A Passive-Aggressive Takeover
On the planet of mergers and acquisitions, there are hostile and amicable takeovers. Bear hugs exist someplace in-between. The pervasive tactic of a bear hug places it firmly within the territory of a hostile motion; but, it leads to vital profit for the goal firm and its shareholders. Furthermore, the unsolicited nature of bear hugs could make them really feel both hostile or amicable. For instance, a struggling firm might even see it as a lifeline, whereas an up-and-coming firm may see it as an underhanded ploy.
Bear hugs don’t occur all too typically within the public markets—largely as a result of they are usually an costly endeavor. Furthermore, many firms don’t need the popularity that comes with passive-aggressive takeovers. Most buying firms try to create synergy earlier than, throughout and after an acquisition: a prospect that’s tough when there’s a bear hug concerned.
Candidates for a Bear Hug
Bear hugs normally contain giant firms buying smaller ones. The expense related to such a acquisition technique means the acquirer must have vital monetary leverage over the goal firm. For instance, a big cap firm valued at $80 billion may use a bear hug to accumulate a small startup with proprietary know-how that’s solely valued at $250 million.
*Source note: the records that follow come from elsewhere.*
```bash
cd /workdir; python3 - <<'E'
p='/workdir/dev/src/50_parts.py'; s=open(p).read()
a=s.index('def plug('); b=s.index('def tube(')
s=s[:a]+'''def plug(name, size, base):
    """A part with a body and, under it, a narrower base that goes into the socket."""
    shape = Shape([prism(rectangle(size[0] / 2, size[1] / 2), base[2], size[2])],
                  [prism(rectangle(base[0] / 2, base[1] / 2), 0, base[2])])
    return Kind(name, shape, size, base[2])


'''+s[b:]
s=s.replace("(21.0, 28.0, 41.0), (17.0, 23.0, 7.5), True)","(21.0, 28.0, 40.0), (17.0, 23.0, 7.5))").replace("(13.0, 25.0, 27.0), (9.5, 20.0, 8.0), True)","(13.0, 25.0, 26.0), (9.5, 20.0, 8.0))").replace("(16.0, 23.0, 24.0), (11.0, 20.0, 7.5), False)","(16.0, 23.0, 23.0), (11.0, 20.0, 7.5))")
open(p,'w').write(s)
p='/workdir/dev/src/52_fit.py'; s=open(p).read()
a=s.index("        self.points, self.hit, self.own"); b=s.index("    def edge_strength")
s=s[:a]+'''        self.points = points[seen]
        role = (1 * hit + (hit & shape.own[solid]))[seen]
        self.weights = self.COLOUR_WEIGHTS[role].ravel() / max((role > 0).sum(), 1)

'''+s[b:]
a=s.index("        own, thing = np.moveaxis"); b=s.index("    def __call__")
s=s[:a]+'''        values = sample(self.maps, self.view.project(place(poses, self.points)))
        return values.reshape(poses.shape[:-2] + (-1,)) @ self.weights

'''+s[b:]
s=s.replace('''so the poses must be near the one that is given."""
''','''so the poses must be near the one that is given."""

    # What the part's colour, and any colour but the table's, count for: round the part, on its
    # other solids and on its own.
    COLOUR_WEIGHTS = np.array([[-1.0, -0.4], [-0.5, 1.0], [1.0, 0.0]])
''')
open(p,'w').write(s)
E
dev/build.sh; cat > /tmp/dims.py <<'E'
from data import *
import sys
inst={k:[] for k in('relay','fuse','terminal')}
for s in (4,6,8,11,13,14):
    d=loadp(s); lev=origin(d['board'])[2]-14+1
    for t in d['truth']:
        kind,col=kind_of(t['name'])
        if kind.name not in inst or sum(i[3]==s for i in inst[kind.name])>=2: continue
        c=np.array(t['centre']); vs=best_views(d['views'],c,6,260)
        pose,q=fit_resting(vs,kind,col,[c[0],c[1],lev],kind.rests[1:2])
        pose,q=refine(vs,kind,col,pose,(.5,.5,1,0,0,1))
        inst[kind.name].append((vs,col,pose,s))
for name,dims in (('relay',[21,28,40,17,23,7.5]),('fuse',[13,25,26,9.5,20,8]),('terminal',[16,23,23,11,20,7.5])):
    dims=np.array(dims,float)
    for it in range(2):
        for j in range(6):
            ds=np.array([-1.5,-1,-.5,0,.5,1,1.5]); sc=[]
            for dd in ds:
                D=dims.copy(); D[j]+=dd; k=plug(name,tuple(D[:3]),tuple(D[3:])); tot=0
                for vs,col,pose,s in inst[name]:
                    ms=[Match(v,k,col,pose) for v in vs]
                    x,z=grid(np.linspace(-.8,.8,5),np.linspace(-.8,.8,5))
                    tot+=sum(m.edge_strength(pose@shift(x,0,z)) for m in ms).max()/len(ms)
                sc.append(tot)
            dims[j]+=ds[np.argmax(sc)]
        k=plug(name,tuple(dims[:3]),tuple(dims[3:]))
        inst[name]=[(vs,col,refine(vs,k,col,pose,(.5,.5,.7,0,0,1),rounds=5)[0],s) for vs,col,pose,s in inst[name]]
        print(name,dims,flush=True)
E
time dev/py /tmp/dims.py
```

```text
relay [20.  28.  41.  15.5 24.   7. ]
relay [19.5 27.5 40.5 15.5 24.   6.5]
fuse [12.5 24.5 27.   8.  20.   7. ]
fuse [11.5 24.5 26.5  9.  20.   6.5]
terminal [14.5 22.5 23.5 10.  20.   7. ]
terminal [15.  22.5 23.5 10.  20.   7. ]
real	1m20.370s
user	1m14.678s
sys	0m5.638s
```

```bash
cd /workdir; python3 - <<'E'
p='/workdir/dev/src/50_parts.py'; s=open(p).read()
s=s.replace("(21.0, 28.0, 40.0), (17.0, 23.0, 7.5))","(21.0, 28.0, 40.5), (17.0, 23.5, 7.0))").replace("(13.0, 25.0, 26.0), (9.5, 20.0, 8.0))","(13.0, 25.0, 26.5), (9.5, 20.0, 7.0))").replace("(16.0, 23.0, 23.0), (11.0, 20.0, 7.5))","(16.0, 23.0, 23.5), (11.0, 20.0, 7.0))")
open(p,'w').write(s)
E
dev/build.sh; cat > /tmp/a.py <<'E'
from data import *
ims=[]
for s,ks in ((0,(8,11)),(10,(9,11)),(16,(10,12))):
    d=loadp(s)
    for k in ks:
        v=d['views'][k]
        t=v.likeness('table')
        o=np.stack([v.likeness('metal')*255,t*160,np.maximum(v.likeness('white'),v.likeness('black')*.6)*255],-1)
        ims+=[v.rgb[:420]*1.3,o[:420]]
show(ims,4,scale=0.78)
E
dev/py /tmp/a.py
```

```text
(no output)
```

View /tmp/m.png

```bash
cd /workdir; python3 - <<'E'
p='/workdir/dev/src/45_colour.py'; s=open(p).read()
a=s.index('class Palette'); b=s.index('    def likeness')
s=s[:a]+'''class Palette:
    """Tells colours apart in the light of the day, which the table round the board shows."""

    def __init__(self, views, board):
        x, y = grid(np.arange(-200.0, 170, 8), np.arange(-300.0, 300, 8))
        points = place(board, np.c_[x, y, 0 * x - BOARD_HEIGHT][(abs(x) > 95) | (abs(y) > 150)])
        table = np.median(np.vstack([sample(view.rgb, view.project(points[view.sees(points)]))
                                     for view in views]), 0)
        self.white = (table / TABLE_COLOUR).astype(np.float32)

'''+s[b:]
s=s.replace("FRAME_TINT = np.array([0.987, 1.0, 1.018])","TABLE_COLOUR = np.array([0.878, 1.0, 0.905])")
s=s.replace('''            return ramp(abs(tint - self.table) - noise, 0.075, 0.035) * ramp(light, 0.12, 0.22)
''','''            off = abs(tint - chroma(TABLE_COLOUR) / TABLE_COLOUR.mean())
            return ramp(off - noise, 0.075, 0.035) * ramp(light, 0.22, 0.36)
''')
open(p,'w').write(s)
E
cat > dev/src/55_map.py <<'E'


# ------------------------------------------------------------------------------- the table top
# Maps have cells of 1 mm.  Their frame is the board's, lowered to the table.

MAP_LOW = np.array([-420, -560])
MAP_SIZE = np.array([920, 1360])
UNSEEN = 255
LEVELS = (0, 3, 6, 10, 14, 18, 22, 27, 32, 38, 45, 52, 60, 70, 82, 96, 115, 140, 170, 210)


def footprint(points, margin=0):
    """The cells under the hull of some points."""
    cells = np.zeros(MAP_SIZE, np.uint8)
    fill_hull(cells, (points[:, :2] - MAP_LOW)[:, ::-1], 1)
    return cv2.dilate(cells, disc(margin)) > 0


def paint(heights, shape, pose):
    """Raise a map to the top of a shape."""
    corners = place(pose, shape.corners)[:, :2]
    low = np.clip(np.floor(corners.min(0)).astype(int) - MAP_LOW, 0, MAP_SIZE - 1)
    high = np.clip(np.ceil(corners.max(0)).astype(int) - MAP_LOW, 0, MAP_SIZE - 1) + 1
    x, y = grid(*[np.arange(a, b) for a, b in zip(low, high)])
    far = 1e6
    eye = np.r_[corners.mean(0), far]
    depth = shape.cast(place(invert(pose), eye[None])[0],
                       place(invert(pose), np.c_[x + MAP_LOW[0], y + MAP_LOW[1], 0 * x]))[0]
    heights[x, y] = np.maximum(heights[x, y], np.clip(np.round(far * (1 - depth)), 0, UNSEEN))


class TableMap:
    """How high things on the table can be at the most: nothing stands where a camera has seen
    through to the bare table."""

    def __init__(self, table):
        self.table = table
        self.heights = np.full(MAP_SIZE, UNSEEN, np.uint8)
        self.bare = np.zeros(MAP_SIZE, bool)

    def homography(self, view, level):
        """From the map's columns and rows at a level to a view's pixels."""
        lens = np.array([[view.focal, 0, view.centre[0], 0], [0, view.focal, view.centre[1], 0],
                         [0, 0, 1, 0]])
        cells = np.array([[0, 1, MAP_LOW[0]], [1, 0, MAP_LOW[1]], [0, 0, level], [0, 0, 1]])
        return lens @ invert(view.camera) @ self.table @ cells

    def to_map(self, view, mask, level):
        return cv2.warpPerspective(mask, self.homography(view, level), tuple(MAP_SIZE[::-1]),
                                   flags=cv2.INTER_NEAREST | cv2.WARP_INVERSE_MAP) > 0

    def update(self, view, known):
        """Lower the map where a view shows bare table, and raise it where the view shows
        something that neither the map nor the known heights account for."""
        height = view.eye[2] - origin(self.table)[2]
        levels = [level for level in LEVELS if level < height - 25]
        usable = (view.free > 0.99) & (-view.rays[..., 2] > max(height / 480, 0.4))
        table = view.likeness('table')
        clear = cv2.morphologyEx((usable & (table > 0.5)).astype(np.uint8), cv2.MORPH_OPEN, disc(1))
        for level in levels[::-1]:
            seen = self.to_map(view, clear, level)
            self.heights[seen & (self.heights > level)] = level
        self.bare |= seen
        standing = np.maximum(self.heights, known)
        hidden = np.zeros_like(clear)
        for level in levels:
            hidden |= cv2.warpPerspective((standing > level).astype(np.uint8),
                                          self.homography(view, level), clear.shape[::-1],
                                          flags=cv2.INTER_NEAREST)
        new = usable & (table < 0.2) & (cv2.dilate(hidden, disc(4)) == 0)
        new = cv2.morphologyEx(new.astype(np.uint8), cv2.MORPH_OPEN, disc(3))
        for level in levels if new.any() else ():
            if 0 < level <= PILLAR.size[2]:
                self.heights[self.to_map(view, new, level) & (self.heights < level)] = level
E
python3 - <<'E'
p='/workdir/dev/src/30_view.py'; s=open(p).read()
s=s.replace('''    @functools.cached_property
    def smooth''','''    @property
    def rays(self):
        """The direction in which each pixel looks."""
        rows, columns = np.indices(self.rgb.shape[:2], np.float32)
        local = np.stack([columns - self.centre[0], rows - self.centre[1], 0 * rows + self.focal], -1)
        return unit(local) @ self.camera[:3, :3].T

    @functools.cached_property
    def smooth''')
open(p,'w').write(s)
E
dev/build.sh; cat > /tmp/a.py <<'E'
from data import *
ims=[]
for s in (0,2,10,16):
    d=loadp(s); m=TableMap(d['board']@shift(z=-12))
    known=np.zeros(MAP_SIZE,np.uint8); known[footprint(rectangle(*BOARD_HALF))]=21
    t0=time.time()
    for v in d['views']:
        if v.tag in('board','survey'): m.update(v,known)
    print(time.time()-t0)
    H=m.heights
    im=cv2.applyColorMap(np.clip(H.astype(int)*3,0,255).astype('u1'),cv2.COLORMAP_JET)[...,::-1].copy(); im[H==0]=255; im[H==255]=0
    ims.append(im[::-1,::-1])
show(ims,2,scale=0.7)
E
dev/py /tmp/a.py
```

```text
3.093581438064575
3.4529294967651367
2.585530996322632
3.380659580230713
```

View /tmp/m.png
Talking of startups, small up-and-coming firms are generally prospected by giant and mega cap firms. These startups can typically fend off M&A exercise by small- and mid-cap firms, however succumb to bigger firms that search to accumulate them for his or her know-how or human capital.
How you can Combat a Bear Hug
Bear hugs can seem to be a no-win scenario for the goal firm, however there are methods to thwart them. For one, if the provide per share isn’t vital sufficient, the corporate can reject it with out worry of upsetting shareholders. Or, if the board of administrators can persuade shareholders of malintent by the buying firm, they’ll keep away from a lawsuit. Lastly, if the corporate can inflate its share worth forward of the upcoming provide, it might change into too costly for the buying firm to focus on with a bear hug.
Acquisition is a Recreation of Technique
Within the public markets, firms will do all the pieces they’ll to strengthen their place. For instance, this consists of making aggressive performs for firms they want to purchase. In the event that they don’t assume a goal will reply receptively, there are strategies they’ll use to coerce an acquisition. The bear hug is one such tactic. And whereas it’s costly and generally seen as underhanded, it’s nonetheless efficient, in a Marlon Brando Godfather kind of manner. You simply have to “make them a proposal they’ll’t refuse.”